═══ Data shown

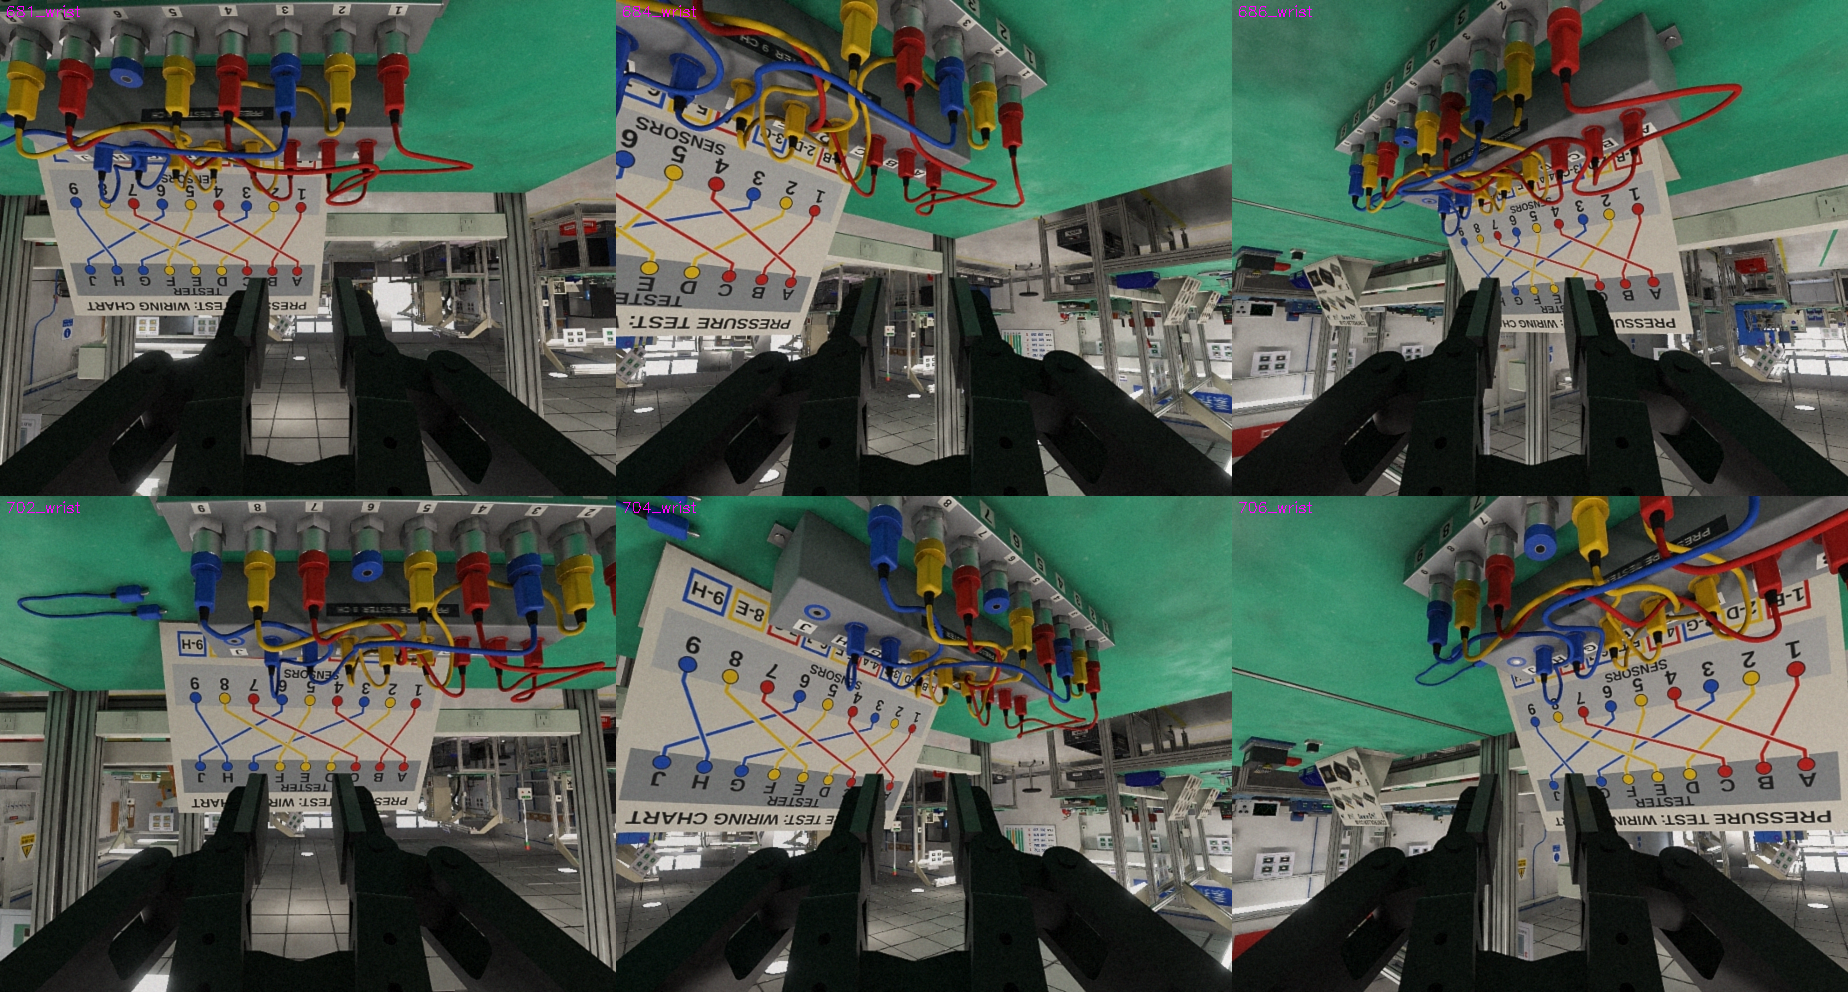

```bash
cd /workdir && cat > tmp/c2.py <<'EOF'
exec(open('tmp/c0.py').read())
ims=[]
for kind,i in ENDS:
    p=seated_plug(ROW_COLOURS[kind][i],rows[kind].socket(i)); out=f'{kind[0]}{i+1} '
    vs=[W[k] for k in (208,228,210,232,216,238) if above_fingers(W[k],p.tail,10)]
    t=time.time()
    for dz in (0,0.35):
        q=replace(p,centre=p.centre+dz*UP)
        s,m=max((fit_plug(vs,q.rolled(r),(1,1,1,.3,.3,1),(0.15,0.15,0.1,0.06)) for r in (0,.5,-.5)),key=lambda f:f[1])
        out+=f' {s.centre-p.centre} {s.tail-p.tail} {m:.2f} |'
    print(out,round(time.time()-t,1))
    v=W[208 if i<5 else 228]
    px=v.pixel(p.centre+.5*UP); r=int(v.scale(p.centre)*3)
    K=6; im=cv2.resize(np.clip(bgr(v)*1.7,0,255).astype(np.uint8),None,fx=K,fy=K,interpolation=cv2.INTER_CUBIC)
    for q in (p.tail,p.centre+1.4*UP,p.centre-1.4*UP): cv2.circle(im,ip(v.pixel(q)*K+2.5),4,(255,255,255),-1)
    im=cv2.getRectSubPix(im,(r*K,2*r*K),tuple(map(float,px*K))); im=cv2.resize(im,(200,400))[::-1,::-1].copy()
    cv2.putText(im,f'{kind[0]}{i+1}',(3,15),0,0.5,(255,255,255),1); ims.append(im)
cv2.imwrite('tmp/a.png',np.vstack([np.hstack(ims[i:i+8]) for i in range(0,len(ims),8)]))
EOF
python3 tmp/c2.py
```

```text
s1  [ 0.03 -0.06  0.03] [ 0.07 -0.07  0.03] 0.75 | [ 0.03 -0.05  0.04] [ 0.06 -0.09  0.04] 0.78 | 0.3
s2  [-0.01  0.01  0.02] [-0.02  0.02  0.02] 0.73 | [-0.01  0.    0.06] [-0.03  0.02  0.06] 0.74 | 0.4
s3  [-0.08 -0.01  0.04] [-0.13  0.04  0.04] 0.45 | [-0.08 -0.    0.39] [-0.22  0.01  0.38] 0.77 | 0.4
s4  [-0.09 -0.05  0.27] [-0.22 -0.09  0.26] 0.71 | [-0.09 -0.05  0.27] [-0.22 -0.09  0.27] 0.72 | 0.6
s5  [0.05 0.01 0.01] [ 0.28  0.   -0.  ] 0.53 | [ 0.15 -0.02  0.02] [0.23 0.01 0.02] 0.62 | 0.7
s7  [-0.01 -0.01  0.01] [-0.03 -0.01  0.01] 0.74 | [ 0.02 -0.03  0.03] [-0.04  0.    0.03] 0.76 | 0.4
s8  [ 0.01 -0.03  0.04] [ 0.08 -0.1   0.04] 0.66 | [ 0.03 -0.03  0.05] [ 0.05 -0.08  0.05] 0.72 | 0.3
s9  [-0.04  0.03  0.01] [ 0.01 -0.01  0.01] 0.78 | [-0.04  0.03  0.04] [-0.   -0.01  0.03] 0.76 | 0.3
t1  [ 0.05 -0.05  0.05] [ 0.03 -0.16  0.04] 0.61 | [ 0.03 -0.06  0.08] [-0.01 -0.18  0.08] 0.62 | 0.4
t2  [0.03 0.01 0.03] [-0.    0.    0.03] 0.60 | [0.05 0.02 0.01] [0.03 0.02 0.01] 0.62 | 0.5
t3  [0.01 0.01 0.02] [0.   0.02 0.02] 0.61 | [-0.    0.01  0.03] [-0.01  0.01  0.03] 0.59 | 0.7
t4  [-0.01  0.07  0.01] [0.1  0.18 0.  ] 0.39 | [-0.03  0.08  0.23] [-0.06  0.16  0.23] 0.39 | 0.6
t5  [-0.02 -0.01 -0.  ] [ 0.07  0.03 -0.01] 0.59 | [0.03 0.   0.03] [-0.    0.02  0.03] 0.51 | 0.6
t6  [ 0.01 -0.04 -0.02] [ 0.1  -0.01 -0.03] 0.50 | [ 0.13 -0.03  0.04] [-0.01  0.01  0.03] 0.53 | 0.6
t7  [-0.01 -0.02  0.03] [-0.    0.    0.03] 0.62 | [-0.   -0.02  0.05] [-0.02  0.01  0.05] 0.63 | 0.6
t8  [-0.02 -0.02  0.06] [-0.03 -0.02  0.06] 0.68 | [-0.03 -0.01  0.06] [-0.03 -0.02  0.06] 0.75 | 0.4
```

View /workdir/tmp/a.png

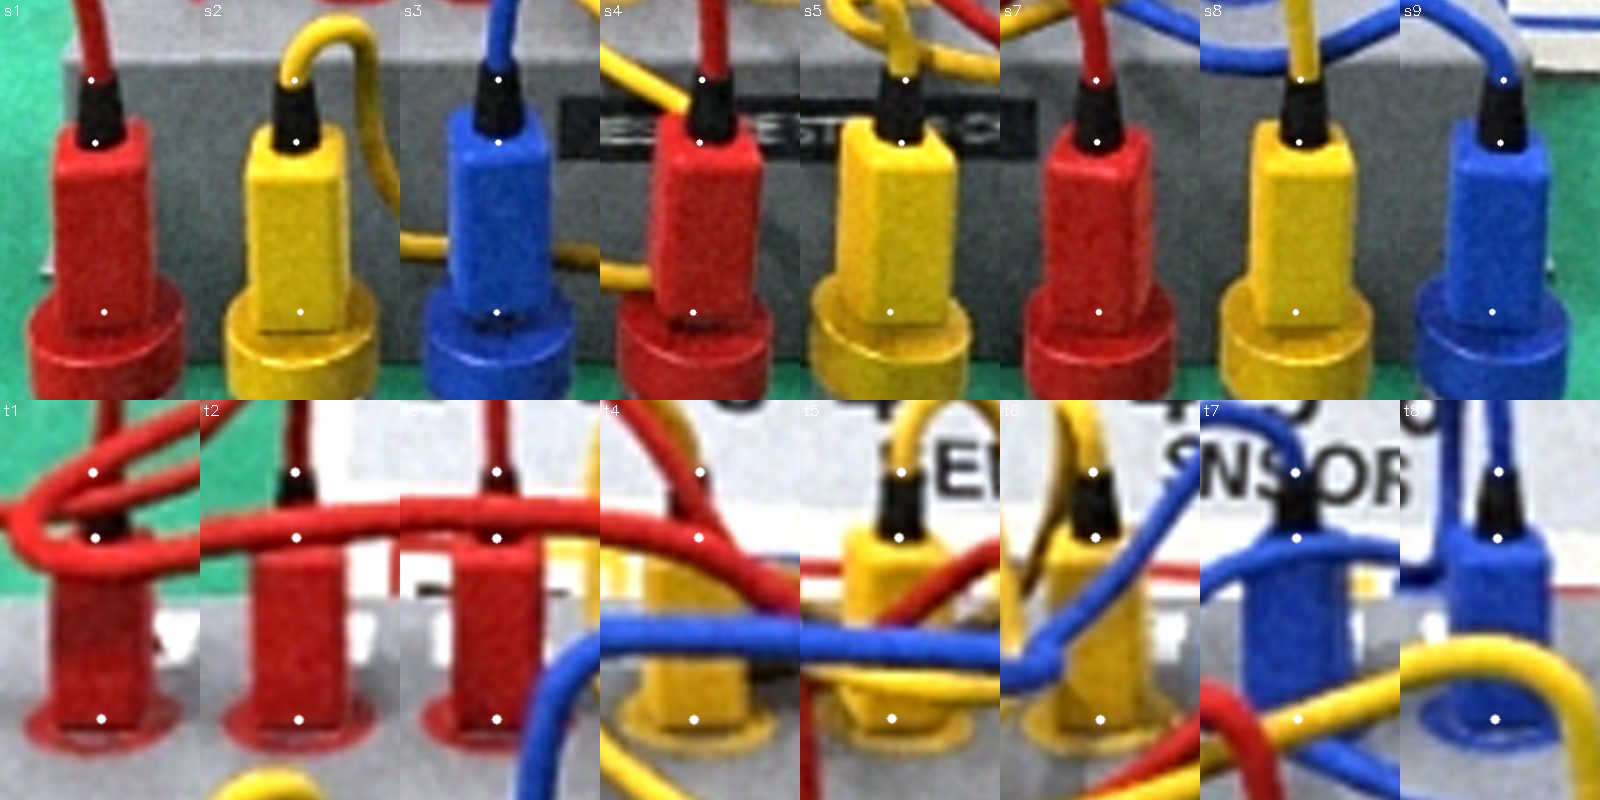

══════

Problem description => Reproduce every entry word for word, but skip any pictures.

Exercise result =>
```bash
cd /workdir && cat > tmp/c2.py <<'EOF'
exec(open('tmp/c0.py').read())
ims=[]
for kind,i in ENDS:
    p=seated_plug(ROW_COLOURS[kind][i],rows[kind].socket(i)); out=f'{kind[0]}{i+1} '
    vs=[W[k] for k in (208,228,210,232,216,238) if above_fingers(W[k],p.tail,10)]
    t=time.time()
    for dz in (0,0.35):
        q=replace(p,centre=p.centre+dz*UP)
        s,m=max((fit_plug(vs,q.rolled(r),(1,1,1,.3,.3,1),(0.15,0.15,0.1,0.06)) for r in (0,.5,-.5)),key=lambda f:f[1])
        out+=f' {s.centre-p.centre} {s.tail-p.tail} {m:.2f} |'
    print(out,round(time.time()-t,1))
    v=W[208 if i<5 else 228]
    px=v.pixel(p.centre+.5*UP); r=int(v.scale(p.centre)*3)
    K=6; im=cv2.resize(np.clip(bgr(v)*1.7,0,255).astype(np.uint8),None,fx=K,fy=K,interpolation=cv2.INTER_CUBIC)
    for q in (p.tail,p.centre+1.4*UP,p.centre-1.4*UP): cv2.circle(im,ip(v.pixel(q)*K+2.5),4,(255,255,255),-1)
    im=cv2.getRectSubPix(im,(r*K,2*r*K),tuple(map(float,px*K))); im=cv2.resize(im,(200,400))[::-1,::-1].copy()
    cv2.putText(im,f'{kind[0]}{i+1}',(3,15),0,0.5,(255,255,255),1); ims.append(im)
cv2.imwrite('tmp/a.png',np.vstack([np.hstack(ims[i:i+8]) for i in range(0,len(ims),8)]))
EOF
python3 tmp/c2.py
```

```text
s1  [ 0.03 -0.06  0.03] [ 0.07 -0.07  0.03] 0.75 | [ 0.03 -0.05  0.04] [ 0.06 -0.09  0.04] 0.78 | 0.3
s2  [-0.01  0.01  0.02] [-0.02  0.02  0.02] 0.73 | [-0.01  0.    0.06] [-0.03  0.02  0.06] 0.74 | 0.4
s3  [-0.08 -0.01  0.04] [-0.13  0.04  0.04] 0.45 | [-0.08 -0.    0.39] [-0.22  0.01  0.38] 0.77 | 0.4
s4  [-0.09 -0.05  0.27] [-0.22 -0.09  0.26] 0.71 | [-0.09 -0.05  0.27] [-0.22 -0.09  0.27] 0.72 | 0.6
s5  [0.05 0.01 0.01] [ 0.28  0.   -0.  ] 0.53 | [ 0.15 -0.02  0.02] [0.23 0.01 0.02] 0.62 | 0.7
s7  [-0.01 -0.01  0.01] [-0.03 -0.01  0.01] 0.74 | [ 0.02 -0.03  0.03] [-0.04  0.    0.03] 0.76 | 0.4
s8  [ 0.01 -0.03  0.04] [ 0.08 -0.1   0.04] 0.66 | [ 0.03 -0.03  0.05] [ 0.05 -0.08  0.05] 0.72 | 0.3
s9  [-0.04  0.03  0.01] [ 0.01 -0.01  0.01] 0.78 | [-0.04  0.03  0.04] [-0.   -0.01  0.03] 0.76 | 0.3
t1  [ 0.05 -0.05  0.05] [ 0.03 -0.16  0.04] 0.61 | [ 0.03 -0.06  0.08] [-0.01 -0.18  0.08] 0.62 | 0.4
t2  [0.03 0.01 0.03] [-0.    0.    0.03] 0.60 | [0.05 0.02 0.01] [0.03 0.02 0.01] 0.62 | 0.5
t3  [0.01 0.01 0.02] [0.   0.02 0.02] 0.61 | [-0.    0.01  0.03] [-0.01  0.01  0.03] 0.59 | 0.7
t4  [-0.01  0.07  0.01] [0.1  0.18 0.  ] 0.39 | [-0.03  0.08  0.23] [-0.06  0.16  0.23] 0.39 | 0.6
t5  [-0.02 -0.01 -0.  ] [ 0.07  0.03 -0.01] 0.59 | [0.03 0.   0.03] [-0.    0.02  0.03] 0.51 | 0.6
t6  [ 0.01 -0.04 -0.02] [ 0.1  -0.01 -0.03] 0.50 | [ 0.13 -0.03  0.04] [-0.01  0.01  0.03] 0.53 | 0.6
t7  [-0.01 -0.02  0.03] [-0.    0.    0.03] 0.62 | [-0.   -0.02  0.05] [-0.02  0.01  0.05] 0.63 | 0.6
t8  [-0.02 -0.02  0.06] [-0.03 -0.02  0.06] 0.68 | [-0.03 -0.01  0.06] [-0.03 -0.02  0.06] 0.75 | 0.4
```

View /workdir/tmp/a.png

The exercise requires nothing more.